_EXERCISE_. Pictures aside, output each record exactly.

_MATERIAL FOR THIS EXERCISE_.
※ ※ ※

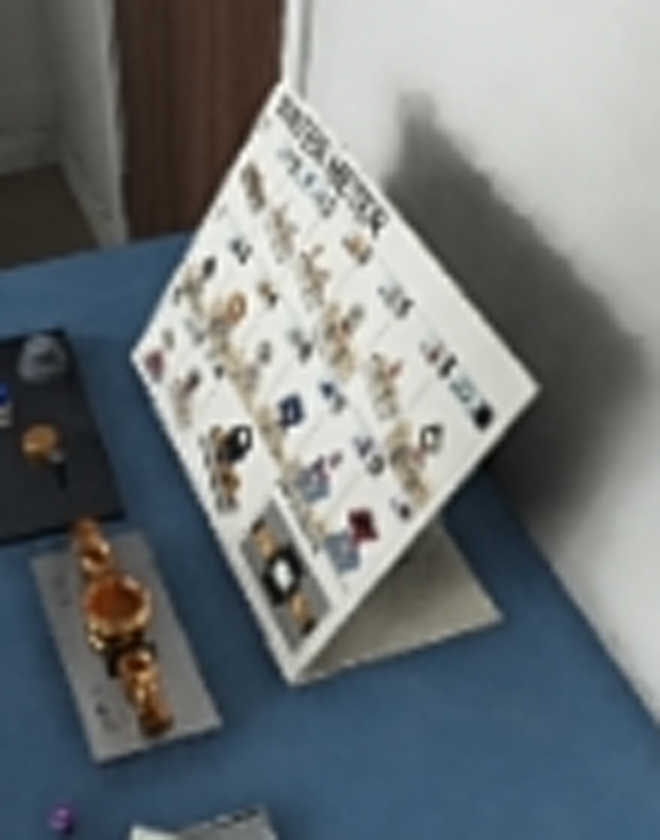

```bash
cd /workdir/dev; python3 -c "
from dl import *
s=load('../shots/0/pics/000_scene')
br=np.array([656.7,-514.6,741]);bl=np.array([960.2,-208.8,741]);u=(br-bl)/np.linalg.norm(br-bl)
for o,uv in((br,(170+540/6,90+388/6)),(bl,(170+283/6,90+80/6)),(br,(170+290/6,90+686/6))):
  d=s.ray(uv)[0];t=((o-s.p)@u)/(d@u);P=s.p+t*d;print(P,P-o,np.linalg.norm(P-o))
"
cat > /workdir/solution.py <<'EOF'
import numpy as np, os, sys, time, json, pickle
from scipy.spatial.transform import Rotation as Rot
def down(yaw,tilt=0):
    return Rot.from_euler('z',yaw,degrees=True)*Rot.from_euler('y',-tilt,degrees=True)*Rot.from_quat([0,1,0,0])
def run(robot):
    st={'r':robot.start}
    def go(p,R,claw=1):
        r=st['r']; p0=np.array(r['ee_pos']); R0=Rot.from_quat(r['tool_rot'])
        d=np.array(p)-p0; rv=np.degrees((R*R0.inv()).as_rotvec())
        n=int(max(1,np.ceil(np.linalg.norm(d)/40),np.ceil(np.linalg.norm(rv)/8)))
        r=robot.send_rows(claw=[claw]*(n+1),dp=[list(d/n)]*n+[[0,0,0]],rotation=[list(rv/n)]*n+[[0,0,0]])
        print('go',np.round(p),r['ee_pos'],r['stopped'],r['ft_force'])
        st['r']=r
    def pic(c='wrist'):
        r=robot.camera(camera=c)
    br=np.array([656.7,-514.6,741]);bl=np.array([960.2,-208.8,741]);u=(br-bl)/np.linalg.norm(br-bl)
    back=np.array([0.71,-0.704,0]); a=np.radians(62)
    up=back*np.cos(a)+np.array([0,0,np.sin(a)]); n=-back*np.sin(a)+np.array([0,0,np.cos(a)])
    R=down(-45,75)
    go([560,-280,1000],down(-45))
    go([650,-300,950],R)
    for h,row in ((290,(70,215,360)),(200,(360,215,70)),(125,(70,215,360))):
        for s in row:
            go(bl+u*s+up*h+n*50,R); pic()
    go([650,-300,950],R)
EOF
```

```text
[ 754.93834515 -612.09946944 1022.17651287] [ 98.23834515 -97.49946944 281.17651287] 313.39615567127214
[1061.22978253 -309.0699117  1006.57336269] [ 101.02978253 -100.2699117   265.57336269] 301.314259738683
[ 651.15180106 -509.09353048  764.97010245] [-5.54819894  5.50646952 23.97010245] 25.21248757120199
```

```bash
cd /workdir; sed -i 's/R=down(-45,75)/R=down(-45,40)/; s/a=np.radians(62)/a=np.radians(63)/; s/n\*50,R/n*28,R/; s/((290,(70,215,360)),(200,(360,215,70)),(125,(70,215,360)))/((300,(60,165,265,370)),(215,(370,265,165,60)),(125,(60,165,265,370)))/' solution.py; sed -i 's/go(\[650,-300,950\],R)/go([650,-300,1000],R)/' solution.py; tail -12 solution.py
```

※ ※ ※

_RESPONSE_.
```bash
cd /workdir/dev; python3 -c "
from dl import *
s=load('../shots/0/pics/000_scene')
br=np.array([656.7,-514.6,741]);bl=np.array([960.2,-208.8,741]);u=(br-bl)/np.linalg.norm(br-bl)
for o,uv in((br,(170+540/6,90+388/6)),(bl,(170+283/6,90+80/6)),(br,(170+290/6,90+686/6))):
  d=s.ray(uv)[0];t=((o-s.p)@u)/(d@u);P=s.p+t*d;print(P,P-o,np.linalg.norm(P-o))
"
cat > /workdir/solution.py <<'EOF'
import numpy as np, os, sys, time, json, pickle
from scipy.spatial.transform import Rotation as Rot
def down(yaw,tilt=0):
    return Rot.from_euler('z',yaw,degrees=True)*Rot.from_euler('y',-tilt,degrees=True)*Rot.from_quat([0,1,0,0])
def run(robot):
    st={'r':robot.start}
    def go(p,R,claw=1):
        r=st['r']; p0=np.array(r['ee_pos']); R0=Rot.from_quat(r['tool_rot'])
        d=np.array(p)-p0; rv=np.degrees((R*R0.inv()).as_rotvec())
        n=int(max(1,np.ceil(np.linalg.norm(d)/40),np.ceil(np.linalg.norm(rv)/8)))
        r=robot.send_rows(claw=[claw]*(n+1),dp=[list(d/n)]*n+[[0,0,0]],rotation=[list(rv/n)]*n+[[0,0,0]])
        print('go',np.round(p),r['ee_pos'],r['stopped'],r['ft_force'])
        st['r']=r
    def pic(c='wrist'):
        r=robot.camera(camera=c)
    br=np.array([656.7,-514.6,741]);bl=np.array([960.2,-208.8,741]);u=(br-bl)/np.linalg.norm(br-bl)
    back=np.array([0.71,-0.704,0]); a=np.radians(62)
    up=back*np.cos(a)+np.array([0,0,np.sin(a)]); n=-back*np.sin(a)+np.array([0,0,np.cos(a)])
    R=down(-45,75)
    go([560,-280,1000],down(-45))
    go([650,-300,950],R)
    for h,row in ((290,(70,215,360)),(200,(360,215,70)),(125,(70,215,360))):
        for s in row:
            go(bl+u*s+up*h+n*50,R); pic()
    go([650,-300,950],R)
EOF
```

```text
[ 754.93834515 -612.09946944 1022.17651287] [ 98.23834515 -97.49946944 281.17651287] 313.39615567127214
[1061.22978253 -309.0699117  1006.57336269] [ 101.02978253 -100.2699117   265.57336269] 301.314259738683
[ 651.15180106 -509.09353048  764.97010245] [-5.54819894  5.50646952 23.97010245] 25.21248757120199
```

```bash
cd /workdir; sed -i 's/R=down(-45,75)/R=down(-45,40)/; s/a=np.radians(62)/a=np.radians(63)/; s/n\*50,R/n*28,R/; s/((290,(70,215,360)),(200,(360,215,70)),(125,(70,215,360)))/((300,(60,165,265,370)),(215,(370,265,165,60)),(125,(60,165,265,370)))/' solution.py; sed -i 's/go(\[650,-300,950\],R)/go([650,-300,1000],R)/' solution.py; tail -12 solution.py
```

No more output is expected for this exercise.